Aug 24, 2009 at 5:06 AM | Registered CommenterDailyBail
Krugman forgets to mention the increase in GDP is due to government spending. Additionally, most of it is consumptive spending, not productive spending, and I've never heard him mention this qualitative issue. Glossing over details is what you do when you are bs-ing. He officially thinks we are in a recovery: http://krugman.blogs.nytimes.com/2009/08/21/the-answer-is-yes-2/ but if he had any leg to stand on he would be able to delve into a detailed analysis. He can't. I'm sorry, but animal spirits do mean zippo to people desperate for jobs and in debt way over their heads. With Krugman you have to lower your expectations. At this point all I expect him to do is address the salient impact of unicorn dust and pixie wings.

As for the second clip, I do not know how he can use the phrase "rational control of costs" with a straight face. He's the guy who wants a second 'stimulus'.
Aug 24, 2009 at 10:58 AM | Unregistered CommenterSonic Ninja Kitty
Listen carefully, dear gold bug. You are living in a world which is insane. All around you are the incredibly stupid people who, in the past, believed that the earth was flat and that one could fly by standing on a magic carpet. From every source of opinion comes the 21st century version of those beliefs.
Fact: The CRB has been going up for the past 10 years and is now more than double its level of late 2001.

Opinion: All of the economic authority figures are screaming at the top of their lungs that we are in a period of “deflation” (by which they mean that prices are going down).

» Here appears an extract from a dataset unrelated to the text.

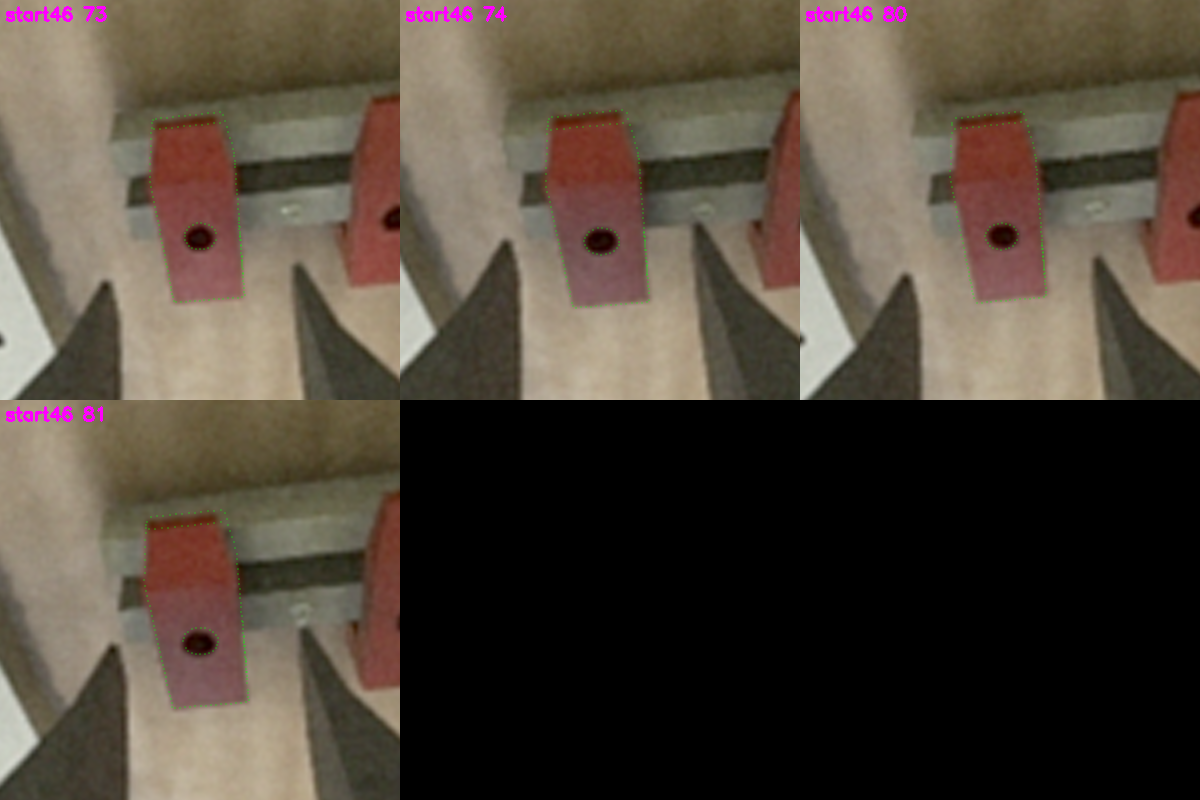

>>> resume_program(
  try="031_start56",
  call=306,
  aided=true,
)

Perhaps you remember the Wall Street Journal editorial and op-ed pages in 2001. They were screaming “deflation” in article after article. They were especially focused on commodity prices.

If you listened to the Wall Street Journal at that time, you certainly did not buy gold or any other commodity. Perhaps you bought stocks, perhaps some internet stocks on the NASDAQ. If you did, then let me inform you that, while the WSJ was telling you that prices were going down, it put its own news-stand price up (by 33%). Don’t they know that, when a businessman lowers his price, he sells more product, and in a general period of price decline (e.g., 1866-1896), one makes bigger profits by lowering the price to the consumer? This was how John D. Rockefeller made his fortune. He kept lowering the price of kerosene. Perhaps this is why they call him a robber baron.

More Opinion: More recently, it has been the New York Times which has told us that general prices are coming down. They were not so forward as to use the word “deflation.” Rather they used circumlocutions, such as “financial crisis” or “Great Recession.” But everyone understood what they meant. In just seven trading days in early October last year, the DJI dropped by almost 3,000 points. Commodities dropped, stocks dropped. There was a rush to buy dollars and fixed instruments, and this rush was called a flight to safety.

Can you imagine this? Here were a mass of people rushing to commit financial suicide, and it was called “FLIGHT TO SAFETY.”

The truth about the “financial crisis” of 2008 will soon be revealed to everyone who is honest and not afraid to call a spade a spade. One day in late summer ’08, Henry Paulson ran screaming to George Bush. “Financial crisis, financial crisis, the sky is falling.” President Bush, who was pretty good on foreign policy but had no sense of economics, believed him and declared a financial crisis. The “crisis” would later turn out to be a crisis for Goldman Sachs, Paulson’s old firm.

Then the New York Times, which never tired of telling us how stupid President Bush was, believed his every word. And the three together, Paulson, Bush and the NYT ran around shouting, “financial crisis, financial crisis, the sky is falling.”

You know what happened then, dear gold bug, every newspaper, news magazine or TV or radio show began to shout “recession, depression.” And in the middle of this forecast of a coming severe decline in prices, the Times RAISED its news stand price (by 33%)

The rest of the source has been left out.